▲多くの人が「中古でもかなり高いんじゃないか?」と思っているポルシェ 911という車。でも、実際は意外とそうでもないのです……! ▲多くの人が「中古でもかなり高いんじゃないか?」と思っているポルシェ 911という車。でも、実際は意外とそうでもないのです……!

「意外と安い」と言っても信じてもらえない輸入車No.1?

筆者の場合は中古輸入車の専門記者をかれこれ20年以上もやっているため、そういったことはほとんどないが、世の多くの人はしばしば輸入車の価格を見誤る。

それも「高い方向」へと見誤る場合が多い。

例えばポルシェ 911だ。

知人が、道行くポルシェ 911を見てわたしに言う。

「ポルシェってやっぱり1000万円ぐらいはするんでしょ?」と。

確かに、新車のポルシェ 911は1000万円ぐらいだ。

や、正確に言うならいちばん安いやつでも1244万円である。それも車両本体だけで。

だが貴殿が今指さした911は最新世代のそれではなく、2世代ほど前のモデルだ。

もしもそれを今中古車として買うのであれば、もちろん一部のグレードは別だが、基本的には1000万円など絶対にしない。

「なら、いくらぐらいなの?」と知人は聞く。

で、わたしは答える。

「支払総額で考えておおむね280万円からである。意外と安いのである」

知人は呆れ顔でわたしに言う。

「……どうせそんな値段のやつって走行10万km以上のオンボロ事故車とか、そんな感じなんでしょ?」

そうではないのだ。

本当に、「まあまあいい感じのポルシェ 911」は総額280万円ぐらいから、つまり国産コンパクトSUVを新車で買うのと似たような予算から十分イケるのだ。

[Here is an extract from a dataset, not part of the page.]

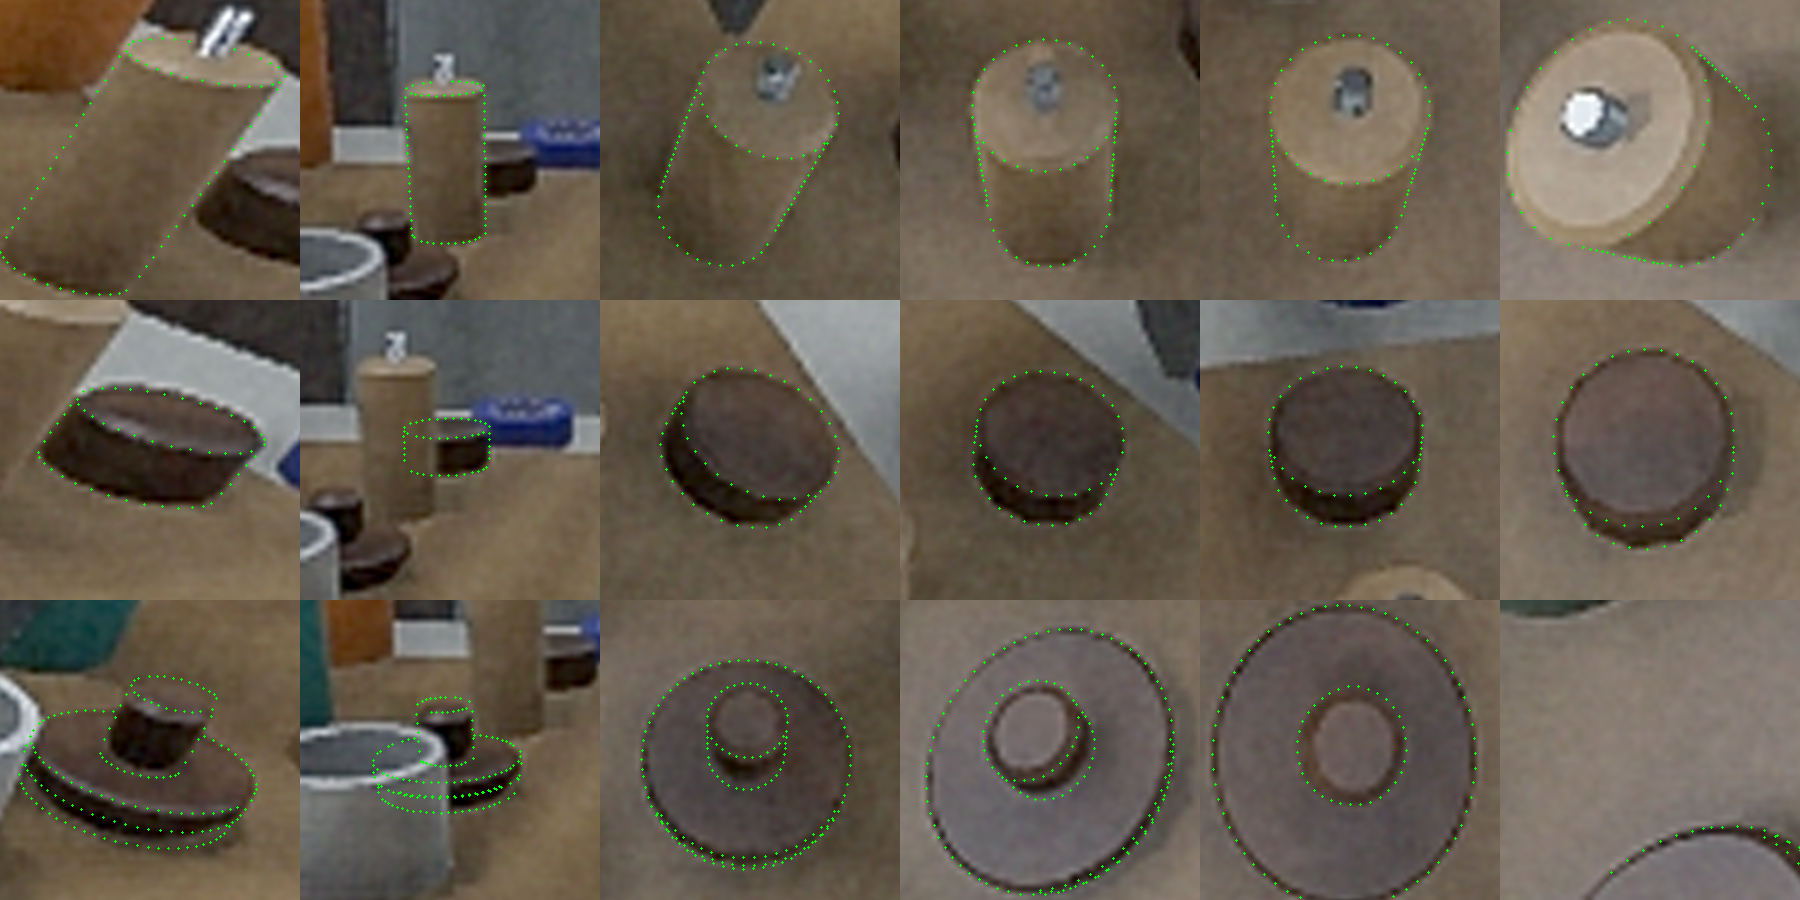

だが知人はまだ怪訝な顔というか、ぶっちゃけ不審げな顔で、わたしを見ている。
仕方ない。

嘘ではないことを、順を追って詳しくご説明しよう。

▲新車で買うとなるともちろんかなり高額となるポルシェ 911だが、ユーズドカーであれば実はかなり現実的なプライスだったりもする▲新車で買うとなるともちろんかなり高額となるポルシェ 911だが、ユーズドカーであれば実はかなり現実的なプライスだったりもする

狙い目は01年途中からの「後期型」

ここで言っているポルシェ 911とは、車好きからは「タイプ996」とか「キューキューロク」などと呼ばれている先々代の911だ。

1998年にデビューし、2004年途中まで製造販売されていた。

「GT2」などの特殊グレードではなく、グレード名に「カレラ」という3文字が付く一般的なグレードの新車時価格は、おおむね1000万円から1300万円。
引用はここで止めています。